Cornell University fosters a broad, thoughtful, and giving community, both on campus and around the world. As co-president of Cornell Alternative Breaks, one of the largest student service programs at Cornell, Jessica Wu embodies Cornell’s commitment to service. Wu, a Cornell senior and biological sciences major from San Jose, California, recently sat down with eCornell’s Jamie Bonan to discuss how the Alternative Breaks program engages in impactful service projects throughout the year.
Cornell Alternative Breaks hosts over a dozen spring break service-learning trips for Cornell students to different agencies across the U.S., all of which address a variety of social justice issues. Throughout the year, students on the trip meet weekly for educational and preparatory meetings.
What follows is an abridged version of their conversation.
Bonan: Hi Jessica! First, how did you get involved in Alternative Breaks?
Wu: I entered the program my sophomore year as a team participant and visited the Goddard Riverside Community Center in New York City. Our student team engages with two of Goddard’s programs: The Other Place, which provides integrated services to adults with histories of mental illness, homelessness, and substance abuse; and Green Keepers, which provides community members with paid on-the-job training and coaching in horticulture and street sanitation. After learning and becoming invested in the social justice issues in this community, I decided to remain with the program as Goddard’s Trip Leader my Junior year.
Bonan: And Alternative Breaks is one of the largest student programs of Cornell’s Public Service Center. Can you give some background to the history of the PSC at Cornell?
Wu: The PSC was founded in 1991 by Cornell’s president at the time, Frank H. T. Rhodes, to institutionalize faculty and student community engagement and outreach. Overall, the PSC’s mission is to champion the conviction that the Cornell University experience confirms service as essential to becoming an active member of society. ‘Service-learning’ is the philosophy that guides the PSC and Alternative Breaks. Service-learning rather than service without learning enhances academic research with practical experiences, strengthens civic values, and responds to community needs. Right now, the PSC has over 30 organizations that are entirely student-led and engages over 6,000 students.
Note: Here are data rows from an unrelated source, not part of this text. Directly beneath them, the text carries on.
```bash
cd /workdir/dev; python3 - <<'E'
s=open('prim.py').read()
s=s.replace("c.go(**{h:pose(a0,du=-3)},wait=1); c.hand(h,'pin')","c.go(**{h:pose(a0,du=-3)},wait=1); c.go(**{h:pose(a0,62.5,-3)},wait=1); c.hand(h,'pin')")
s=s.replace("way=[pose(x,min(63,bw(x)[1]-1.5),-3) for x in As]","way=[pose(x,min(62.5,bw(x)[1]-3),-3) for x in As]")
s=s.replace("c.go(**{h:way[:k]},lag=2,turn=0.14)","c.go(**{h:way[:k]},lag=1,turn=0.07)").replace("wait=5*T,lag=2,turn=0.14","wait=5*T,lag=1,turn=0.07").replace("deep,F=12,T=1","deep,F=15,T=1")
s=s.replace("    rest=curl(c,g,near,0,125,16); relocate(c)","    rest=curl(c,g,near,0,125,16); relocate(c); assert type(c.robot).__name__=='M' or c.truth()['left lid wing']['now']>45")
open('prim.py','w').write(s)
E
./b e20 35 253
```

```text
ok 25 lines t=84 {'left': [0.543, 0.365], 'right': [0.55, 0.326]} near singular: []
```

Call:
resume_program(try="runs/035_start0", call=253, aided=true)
We’ve also contributed 27,000 service hours to the community surrounding Cornell’s campus.
Bonan: That’s really incredible. How did Alternative Breaks get its start as a program inside the PSC?
Wu: Our program also started in 1991, after 11 Cornell students returned from a spring break service trip and put their energies into creating a more sustainable program. Our Program Advisor Joyce Muchan joined in 1999, and we’ve since expanded to include trips to 13 different agencies, all of which cover a wide variety of social justice issues.
Bonan: Wow, 13 agencies! What are some of those agencies and communities?
Wu: Most of our agencies are in New York City, upstate New York, and Florida. It’s really important to our program that we maintain our long-term relationships with the agencies we work with; the opportunities and access that these agencies provide our students is not something we take for granted. Some of our partner agencies, like Girls Educational and Mentoring Services (GEMS) and True Colors Residence, we have worked with for nearly a decade. Other agencies, like Harlem Grown, we are so excited to have recently begun our partnership in the last two years.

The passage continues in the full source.